The reality is that neither of these two camps are healthy. If you constantly focus on what you can do to make yourself look better or you simply avoid the thought and/or action of it, both of these responses have a focus issue.
Focus On The Right Things
Instead, the focus is on dwelling on the right things. This doesn’t mean you don’t think about your outward appearance or do things to enhance it. It simply means that this isn’t your sole focus. So much of this process plays inside of your head. A great indicator of where you fall is to sit in front of a mirror, look at yourself, and take awareness of your response.
Is it to see wrinkles and look up a serum or to see cellulite and look for low-calorie recipes?
Is it to want to run away as soon as you look at yourself in the mirror? To simply avoid rather than to face the issues you notice?
After you have been able to take inventory of this, it is also incredibly important to take notice of your inner dialogue. Are you simply taking notice of all of your “flaws”? Are you calling yourself ugly names because of how you look? Are you obsessing about a certain flaw that you simply can’t get past when you look at yourself?
If we answer “yes” to these questions, we have a focus issue. We can’t allow our thoughts to take over and tell us how incapable, ugly, fat, etc… we are. Instead, we push back on those thoughts by identifying things we appreciate about ourselves both physically and from a character perspective.
When we dwell on the negative aspects of our physical presentation and that is all we see, we can’t appreciate the positive gifts God has given us.
Embracing God’s Standard of Beauty
Whether we like what we see when we look in the mirror or we don’t, the reality is the image looking back at us will change. Nothing in this world is permanent, especially our physical presentation. A huge part of embracing God’s standard is also embracing the reality that everything is temporary.
We only have so long on this earth. How do we want to live it? Do we want to live hyper-focused on the image looking back at us in the mirror, or do we want to live our life fully alive and focused on the things that matter?
The problem with the world’s standard of beauty is that it keeps us from living. Everything has to be in the right lighting, with the right filter, and posed in the right way, rather than embracing the moment you are in.
For so many of us, aging is incredibly scary. For those who that isn't the case, it is probably because they are not old enough yet. We fear the future and what it might bring. But for the woman who chooses to focus on their positive traits, to challenge negative thoughts about her physical body, and embrace God's standards of beauty, she doesn't fear. She is confident.

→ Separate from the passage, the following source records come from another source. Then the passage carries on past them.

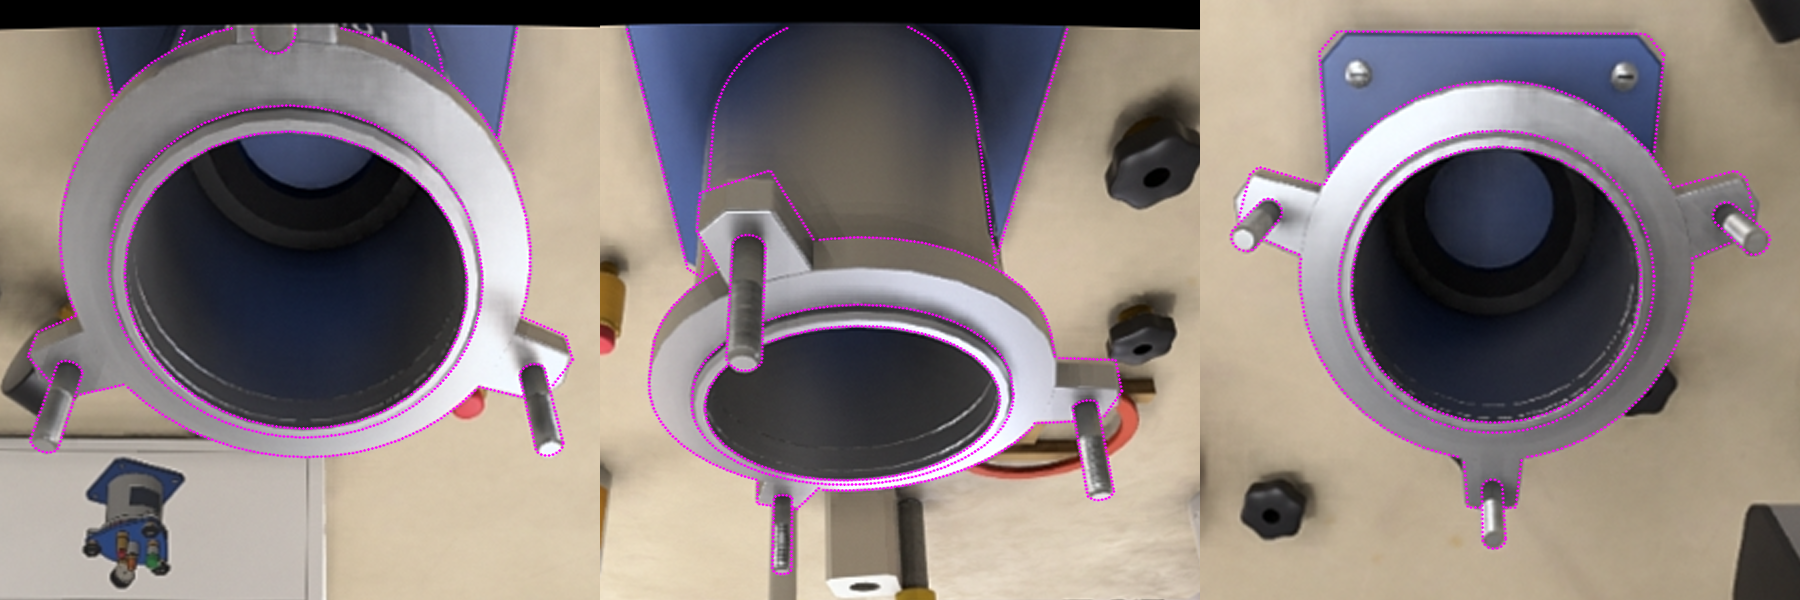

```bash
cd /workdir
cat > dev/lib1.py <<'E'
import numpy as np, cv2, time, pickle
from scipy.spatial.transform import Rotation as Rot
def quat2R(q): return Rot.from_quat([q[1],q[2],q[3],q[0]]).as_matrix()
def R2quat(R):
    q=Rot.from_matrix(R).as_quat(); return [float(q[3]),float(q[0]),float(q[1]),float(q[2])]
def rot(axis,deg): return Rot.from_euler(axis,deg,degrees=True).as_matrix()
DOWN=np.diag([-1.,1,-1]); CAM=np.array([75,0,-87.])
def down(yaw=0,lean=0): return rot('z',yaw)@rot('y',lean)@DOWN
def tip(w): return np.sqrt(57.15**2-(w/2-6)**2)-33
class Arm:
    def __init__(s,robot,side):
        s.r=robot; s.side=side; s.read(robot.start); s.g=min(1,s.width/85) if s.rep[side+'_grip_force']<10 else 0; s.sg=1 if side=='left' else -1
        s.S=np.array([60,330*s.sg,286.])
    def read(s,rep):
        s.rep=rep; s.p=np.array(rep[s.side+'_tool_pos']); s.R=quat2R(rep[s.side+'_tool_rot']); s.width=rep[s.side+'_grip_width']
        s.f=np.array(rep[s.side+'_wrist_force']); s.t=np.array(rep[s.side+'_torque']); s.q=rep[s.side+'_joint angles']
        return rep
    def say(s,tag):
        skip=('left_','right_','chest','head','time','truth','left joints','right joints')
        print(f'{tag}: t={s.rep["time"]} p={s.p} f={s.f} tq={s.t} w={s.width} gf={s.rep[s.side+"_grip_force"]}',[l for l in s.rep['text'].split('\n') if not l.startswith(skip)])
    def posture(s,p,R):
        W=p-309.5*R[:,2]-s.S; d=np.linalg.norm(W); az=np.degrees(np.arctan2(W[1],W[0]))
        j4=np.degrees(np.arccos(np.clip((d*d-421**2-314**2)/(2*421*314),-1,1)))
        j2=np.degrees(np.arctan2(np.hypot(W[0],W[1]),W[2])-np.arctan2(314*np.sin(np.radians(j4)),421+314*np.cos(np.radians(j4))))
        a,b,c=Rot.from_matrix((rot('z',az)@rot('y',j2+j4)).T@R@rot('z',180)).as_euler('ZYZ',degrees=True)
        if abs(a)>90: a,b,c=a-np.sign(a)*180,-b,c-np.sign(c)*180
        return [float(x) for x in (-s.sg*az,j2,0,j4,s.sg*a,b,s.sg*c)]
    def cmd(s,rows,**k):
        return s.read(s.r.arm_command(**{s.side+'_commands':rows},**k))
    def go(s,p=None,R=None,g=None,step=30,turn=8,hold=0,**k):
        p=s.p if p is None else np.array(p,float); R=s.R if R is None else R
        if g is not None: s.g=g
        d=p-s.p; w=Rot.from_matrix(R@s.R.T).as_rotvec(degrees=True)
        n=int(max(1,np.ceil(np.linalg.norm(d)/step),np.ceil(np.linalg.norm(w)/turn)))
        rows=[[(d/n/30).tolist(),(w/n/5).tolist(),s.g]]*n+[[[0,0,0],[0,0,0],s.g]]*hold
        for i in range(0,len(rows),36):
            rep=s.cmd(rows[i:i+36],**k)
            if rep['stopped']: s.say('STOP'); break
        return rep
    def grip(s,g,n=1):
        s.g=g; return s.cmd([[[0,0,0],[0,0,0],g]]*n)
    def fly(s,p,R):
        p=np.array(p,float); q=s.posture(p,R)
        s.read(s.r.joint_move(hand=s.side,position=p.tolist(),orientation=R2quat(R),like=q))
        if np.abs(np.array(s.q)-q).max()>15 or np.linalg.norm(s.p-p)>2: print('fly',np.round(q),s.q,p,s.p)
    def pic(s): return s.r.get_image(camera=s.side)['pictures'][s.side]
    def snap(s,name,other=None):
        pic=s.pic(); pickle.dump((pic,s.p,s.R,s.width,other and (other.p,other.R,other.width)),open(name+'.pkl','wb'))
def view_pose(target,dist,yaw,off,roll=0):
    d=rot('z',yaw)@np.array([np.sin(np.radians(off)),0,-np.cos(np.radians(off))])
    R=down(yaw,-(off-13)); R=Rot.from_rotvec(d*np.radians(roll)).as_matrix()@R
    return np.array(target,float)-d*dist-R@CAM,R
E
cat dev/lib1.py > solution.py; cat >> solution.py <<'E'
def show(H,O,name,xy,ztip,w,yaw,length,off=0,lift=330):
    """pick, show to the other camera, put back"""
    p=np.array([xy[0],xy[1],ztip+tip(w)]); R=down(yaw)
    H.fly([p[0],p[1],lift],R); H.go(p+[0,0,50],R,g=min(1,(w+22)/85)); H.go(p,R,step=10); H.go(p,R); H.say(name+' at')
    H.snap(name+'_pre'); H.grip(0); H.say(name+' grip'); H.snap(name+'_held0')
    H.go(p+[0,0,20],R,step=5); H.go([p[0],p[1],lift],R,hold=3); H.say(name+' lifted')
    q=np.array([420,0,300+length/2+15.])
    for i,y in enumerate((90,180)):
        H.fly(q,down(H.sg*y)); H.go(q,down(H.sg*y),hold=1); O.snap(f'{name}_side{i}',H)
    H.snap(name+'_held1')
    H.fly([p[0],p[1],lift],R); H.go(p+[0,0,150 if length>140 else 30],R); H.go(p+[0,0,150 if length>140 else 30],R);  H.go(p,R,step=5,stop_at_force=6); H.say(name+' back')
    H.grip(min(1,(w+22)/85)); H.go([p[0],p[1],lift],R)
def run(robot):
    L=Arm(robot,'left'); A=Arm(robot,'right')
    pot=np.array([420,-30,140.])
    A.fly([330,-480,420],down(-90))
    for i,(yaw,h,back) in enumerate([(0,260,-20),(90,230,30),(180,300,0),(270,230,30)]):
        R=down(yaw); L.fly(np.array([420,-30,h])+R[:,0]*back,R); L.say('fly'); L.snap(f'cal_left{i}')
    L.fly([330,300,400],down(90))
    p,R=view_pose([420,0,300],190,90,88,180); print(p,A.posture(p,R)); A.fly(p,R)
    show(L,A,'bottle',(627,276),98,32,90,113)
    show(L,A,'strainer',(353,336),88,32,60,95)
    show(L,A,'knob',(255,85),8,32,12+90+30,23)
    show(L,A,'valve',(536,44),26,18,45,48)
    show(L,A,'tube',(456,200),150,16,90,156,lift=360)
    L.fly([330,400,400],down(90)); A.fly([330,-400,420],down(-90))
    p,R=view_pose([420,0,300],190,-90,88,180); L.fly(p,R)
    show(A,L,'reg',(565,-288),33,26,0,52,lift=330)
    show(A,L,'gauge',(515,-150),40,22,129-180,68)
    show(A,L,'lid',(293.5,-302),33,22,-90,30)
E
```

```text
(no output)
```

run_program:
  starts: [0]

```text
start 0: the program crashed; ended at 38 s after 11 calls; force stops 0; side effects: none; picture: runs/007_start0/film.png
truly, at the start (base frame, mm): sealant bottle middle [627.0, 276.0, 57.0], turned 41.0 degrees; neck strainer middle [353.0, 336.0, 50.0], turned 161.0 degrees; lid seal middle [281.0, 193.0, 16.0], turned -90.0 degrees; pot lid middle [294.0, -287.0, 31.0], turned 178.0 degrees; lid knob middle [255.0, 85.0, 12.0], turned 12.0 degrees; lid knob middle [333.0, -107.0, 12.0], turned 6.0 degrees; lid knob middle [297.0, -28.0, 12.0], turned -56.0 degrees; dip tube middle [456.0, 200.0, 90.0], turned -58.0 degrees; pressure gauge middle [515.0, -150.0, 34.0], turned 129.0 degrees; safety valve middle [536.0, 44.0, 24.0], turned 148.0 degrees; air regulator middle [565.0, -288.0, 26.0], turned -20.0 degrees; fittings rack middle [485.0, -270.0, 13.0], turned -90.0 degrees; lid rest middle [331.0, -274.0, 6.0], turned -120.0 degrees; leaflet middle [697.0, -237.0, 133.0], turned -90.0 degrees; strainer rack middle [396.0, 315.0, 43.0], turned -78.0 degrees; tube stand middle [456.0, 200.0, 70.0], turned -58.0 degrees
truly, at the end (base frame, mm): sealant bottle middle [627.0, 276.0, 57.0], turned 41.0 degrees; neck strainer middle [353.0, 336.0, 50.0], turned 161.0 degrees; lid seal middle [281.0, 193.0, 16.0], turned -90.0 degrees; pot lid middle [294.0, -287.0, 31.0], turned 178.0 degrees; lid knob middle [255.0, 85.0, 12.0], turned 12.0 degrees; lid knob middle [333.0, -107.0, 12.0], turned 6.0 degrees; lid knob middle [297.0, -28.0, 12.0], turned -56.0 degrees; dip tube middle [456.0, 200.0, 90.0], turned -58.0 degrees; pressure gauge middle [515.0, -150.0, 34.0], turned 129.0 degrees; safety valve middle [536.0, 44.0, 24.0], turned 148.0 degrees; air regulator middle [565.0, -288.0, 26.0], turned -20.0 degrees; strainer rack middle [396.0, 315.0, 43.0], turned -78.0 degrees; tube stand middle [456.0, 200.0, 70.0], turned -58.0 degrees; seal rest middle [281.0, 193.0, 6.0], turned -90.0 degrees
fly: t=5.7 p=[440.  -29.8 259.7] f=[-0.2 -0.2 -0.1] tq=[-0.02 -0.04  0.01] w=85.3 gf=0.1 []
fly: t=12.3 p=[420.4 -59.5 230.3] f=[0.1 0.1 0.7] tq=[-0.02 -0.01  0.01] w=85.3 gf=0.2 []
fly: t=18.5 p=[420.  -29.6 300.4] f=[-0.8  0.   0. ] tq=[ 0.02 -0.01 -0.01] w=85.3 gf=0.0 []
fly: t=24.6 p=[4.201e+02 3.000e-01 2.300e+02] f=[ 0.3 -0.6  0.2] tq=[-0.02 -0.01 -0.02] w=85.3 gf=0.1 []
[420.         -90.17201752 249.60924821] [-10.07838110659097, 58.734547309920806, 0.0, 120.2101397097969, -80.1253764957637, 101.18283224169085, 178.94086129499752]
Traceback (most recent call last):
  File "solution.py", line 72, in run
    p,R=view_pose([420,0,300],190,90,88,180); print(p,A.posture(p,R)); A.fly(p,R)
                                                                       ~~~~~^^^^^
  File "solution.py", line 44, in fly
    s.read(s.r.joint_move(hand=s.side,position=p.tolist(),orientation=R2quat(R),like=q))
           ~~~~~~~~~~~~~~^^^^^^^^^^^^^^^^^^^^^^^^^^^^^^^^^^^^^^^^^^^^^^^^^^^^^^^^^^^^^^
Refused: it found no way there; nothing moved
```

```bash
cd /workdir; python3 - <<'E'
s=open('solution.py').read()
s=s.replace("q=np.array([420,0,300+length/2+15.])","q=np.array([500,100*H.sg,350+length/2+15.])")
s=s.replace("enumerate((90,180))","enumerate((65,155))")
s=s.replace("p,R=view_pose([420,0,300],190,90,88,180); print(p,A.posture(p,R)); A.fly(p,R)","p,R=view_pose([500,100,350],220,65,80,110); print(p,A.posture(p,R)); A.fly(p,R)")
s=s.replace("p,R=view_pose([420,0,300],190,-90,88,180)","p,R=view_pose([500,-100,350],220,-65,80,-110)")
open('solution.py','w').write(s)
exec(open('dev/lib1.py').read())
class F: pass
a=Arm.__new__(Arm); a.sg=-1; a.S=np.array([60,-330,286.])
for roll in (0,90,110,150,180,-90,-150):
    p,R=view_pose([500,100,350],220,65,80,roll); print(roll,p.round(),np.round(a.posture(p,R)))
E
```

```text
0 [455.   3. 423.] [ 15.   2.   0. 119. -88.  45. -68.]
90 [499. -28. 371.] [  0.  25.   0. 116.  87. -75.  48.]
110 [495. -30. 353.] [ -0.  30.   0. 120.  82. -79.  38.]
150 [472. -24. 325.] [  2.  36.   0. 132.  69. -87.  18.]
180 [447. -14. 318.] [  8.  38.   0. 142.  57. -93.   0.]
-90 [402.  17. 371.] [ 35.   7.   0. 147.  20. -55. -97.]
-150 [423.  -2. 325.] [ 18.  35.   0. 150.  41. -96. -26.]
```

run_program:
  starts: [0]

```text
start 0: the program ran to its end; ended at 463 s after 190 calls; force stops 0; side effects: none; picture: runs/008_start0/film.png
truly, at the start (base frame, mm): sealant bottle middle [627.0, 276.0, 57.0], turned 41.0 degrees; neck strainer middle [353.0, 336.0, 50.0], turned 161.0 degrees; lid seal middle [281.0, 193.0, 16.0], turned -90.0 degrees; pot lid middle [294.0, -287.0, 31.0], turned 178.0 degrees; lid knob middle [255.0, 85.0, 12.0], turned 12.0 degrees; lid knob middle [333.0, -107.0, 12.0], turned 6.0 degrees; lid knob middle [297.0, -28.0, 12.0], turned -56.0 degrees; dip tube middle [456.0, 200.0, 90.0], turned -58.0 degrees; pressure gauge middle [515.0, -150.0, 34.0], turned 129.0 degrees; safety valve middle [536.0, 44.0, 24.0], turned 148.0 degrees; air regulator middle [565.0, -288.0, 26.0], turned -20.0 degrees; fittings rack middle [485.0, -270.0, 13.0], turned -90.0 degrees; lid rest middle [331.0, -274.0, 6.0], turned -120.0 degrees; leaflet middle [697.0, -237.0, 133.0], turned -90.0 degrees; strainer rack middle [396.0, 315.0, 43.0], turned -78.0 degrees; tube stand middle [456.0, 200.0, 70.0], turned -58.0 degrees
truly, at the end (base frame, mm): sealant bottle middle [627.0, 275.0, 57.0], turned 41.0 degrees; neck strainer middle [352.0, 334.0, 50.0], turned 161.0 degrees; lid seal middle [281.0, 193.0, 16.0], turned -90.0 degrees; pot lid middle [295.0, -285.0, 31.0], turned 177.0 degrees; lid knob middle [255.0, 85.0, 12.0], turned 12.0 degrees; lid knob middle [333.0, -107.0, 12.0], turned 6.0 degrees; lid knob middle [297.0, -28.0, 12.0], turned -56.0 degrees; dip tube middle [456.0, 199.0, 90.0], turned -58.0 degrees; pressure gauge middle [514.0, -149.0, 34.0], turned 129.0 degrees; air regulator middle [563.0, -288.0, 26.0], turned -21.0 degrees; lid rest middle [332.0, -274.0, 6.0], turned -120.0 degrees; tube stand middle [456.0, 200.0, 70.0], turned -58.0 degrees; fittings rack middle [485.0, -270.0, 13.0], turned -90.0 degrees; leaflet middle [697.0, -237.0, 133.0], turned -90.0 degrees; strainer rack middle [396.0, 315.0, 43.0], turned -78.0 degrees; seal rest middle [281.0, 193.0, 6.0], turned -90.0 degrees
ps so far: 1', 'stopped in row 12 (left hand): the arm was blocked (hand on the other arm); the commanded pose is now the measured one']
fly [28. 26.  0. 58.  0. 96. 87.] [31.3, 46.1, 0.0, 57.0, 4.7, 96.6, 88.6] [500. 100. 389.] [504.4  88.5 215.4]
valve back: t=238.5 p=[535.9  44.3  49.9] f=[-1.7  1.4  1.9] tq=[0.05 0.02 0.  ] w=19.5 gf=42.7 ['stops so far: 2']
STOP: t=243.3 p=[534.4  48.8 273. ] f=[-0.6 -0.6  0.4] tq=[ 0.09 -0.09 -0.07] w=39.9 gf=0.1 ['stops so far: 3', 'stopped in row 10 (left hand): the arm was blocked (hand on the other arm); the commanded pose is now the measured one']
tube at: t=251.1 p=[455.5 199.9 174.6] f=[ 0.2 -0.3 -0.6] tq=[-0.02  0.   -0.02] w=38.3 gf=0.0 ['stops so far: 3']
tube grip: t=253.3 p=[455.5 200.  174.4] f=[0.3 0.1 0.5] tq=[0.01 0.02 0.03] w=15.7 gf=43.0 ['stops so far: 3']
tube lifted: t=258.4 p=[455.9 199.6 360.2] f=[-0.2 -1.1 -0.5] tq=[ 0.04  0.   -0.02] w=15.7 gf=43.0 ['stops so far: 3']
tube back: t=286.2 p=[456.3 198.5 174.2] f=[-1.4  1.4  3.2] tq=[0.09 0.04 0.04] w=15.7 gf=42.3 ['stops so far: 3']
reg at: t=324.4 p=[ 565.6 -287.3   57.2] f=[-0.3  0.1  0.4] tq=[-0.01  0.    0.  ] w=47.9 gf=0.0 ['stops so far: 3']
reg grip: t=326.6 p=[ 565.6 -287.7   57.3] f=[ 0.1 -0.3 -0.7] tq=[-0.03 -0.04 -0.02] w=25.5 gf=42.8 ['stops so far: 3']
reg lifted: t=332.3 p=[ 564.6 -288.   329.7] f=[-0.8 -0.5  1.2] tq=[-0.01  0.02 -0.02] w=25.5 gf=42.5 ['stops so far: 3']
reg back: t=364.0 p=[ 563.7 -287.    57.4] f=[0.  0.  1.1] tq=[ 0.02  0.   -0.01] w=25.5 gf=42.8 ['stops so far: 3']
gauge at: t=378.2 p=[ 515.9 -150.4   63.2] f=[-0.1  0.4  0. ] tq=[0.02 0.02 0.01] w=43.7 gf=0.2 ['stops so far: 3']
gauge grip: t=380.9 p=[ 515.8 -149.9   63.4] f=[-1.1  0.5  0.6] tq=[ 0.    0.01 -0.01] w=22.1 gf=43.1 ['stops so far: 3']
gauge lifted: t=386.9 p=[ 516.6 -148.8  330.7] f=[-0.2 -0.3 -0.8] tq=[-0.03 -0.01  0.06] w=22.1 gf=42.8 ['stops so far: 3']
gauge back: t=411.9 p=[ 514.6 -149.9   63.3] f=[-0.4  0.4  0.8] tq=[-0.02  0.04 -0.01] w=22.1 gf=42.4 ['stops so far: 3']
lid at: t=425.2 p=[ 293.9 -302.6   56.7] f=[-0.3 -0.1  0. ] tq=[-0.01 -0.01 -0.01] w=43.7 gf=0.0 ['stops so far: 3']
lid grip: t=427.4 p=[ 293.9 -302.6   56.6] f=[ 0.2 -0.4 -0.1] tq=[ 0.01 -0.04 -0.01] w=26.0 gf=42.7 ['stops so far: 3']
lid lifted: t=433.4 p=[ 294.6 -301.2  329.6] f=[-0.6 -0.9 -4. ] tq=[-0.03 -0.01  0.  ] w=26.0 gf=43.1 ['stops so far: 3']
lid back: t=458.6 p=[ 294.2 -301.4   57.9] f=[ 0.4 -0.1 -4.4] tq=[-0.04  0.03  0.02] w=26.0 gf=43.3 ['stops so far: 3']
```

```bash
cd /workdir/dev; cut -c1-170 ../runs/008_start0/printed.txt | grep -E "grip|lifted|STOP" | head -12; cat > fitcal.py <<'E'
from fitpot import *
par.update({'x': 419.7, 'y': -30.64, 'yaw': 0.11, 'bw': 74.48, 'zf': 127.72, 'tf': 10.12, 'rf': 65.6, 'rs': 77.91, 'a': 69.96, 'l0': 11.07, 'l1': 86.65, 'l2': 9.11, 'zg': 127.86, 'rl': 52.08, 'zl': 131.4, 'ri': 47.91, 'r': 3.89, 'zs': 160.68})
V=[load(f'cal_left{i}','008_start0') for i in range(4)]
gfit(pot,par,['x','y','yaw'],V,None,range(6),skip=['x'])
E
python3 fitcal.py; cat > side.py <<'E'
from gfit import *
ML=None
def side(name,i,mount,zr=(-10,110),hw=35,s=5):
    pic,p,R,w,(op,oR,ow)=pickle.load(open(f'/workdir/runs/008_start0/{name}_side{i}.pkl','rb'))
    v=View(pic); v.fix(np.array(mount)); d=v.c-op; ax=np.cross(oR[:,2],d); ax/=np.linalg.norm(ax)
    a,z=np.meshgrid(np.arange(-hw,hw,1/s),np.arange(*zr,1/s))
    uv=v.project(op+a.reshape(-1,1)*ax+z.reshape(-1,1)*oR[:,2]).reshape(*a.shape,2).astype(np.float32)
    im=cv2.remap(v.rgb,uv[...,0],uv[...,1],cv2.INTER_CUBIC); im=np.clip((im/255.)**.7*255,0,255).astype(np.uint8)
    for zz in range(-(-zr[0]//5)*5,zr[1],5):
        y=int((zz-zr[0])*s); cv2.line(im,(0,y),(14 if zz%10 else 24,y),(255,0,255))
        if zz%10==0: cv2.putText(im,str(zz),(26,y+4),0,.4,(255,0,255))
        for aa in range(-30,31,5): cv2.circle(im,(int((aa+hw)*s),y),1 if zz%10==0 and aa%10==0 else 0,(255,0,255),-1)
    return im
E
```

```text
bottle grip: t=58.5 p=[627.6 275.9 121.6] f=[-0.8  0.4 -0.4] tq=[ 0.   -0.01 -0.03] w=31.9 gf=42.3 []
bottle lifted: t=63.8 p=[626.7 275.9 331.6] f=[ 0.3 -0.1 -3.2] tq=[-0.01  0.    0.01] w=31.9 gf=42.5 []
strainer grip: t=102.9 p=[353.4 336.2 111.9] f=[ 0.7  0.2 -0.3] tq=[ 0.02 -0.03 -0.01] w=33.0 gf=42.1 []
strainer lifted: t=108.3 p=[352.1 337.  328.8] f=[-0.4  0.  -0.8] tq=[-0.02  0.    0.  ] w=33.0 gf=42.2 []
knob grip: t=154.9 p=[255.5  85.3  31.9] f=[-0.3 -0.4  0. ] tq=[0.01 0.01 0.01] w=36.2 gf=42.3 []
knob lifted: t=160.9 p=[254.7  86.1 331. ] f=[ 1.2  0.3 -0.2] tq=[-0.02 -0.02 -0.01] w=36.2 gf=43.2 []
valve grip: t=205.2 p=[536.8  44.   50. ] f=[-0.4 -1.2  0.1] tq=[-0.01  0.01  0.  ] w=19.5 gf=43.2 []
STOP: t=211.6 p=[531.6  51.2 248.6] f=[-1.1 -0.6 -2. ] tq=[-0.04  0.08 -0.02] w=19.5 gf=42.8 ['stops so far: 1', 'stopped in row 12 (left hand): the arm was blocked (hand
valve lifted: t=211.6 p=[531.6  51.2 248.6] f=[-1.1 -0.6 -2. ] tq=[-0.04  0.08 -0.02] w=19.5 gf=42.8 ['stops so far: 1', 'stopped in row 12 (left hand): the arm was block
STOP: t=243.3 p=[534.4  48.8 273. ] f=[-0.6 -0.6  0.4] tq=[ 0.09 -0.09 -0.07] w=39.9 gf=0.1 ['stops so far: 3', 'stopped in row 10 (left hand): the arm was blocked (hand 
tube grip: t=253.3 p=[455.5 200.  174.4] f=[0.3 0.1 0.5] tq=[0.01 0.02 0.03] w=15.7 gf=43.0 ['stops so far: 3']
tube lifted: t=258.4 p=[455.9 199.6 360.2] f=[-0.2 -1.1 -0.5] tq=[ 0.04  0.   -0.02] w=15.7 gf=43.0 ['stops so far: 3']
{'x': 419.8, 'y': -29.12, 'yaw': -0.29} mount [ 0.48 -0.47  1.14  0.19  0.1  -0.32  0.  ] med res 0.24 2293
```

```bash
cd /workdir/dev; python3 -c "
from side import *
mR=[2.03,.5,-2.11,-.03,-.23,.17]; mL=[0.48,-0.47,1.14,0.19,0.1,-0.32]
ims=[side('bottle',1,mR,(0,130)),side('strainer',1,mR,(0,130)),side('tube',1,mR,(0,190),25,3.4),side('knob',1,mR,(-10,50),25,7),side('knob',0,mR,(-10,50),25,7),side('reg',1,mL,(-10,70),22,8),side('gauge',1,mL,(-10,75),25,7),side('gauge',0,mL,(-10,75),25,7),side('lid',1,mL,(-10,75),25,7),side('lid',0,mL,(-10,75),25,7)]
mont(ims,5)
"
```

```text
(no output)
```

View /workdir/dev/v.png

“Strength and honor are her clothing; she is confident about the future”
Proverbs 31:25
Defined By Christ
She is able to be confident despite her aging face and body because of what she is wearing. No, I am not talking about physical clothes. I am talking about her strength and honor. Clothed with Christ's righteousness is what really defines her, not what she looks like, what size clothes she wears, or the amount of wrinkles on her face.
She is defined by Christ. His standard becomes her standard. She can workout, eat healthy meals, and use anti-aging serums, but this doesn't define her. If we want to embrace God's standard of beauty, we have to be defined by the right things. Ultimately, that must be Christ, and Christ alone.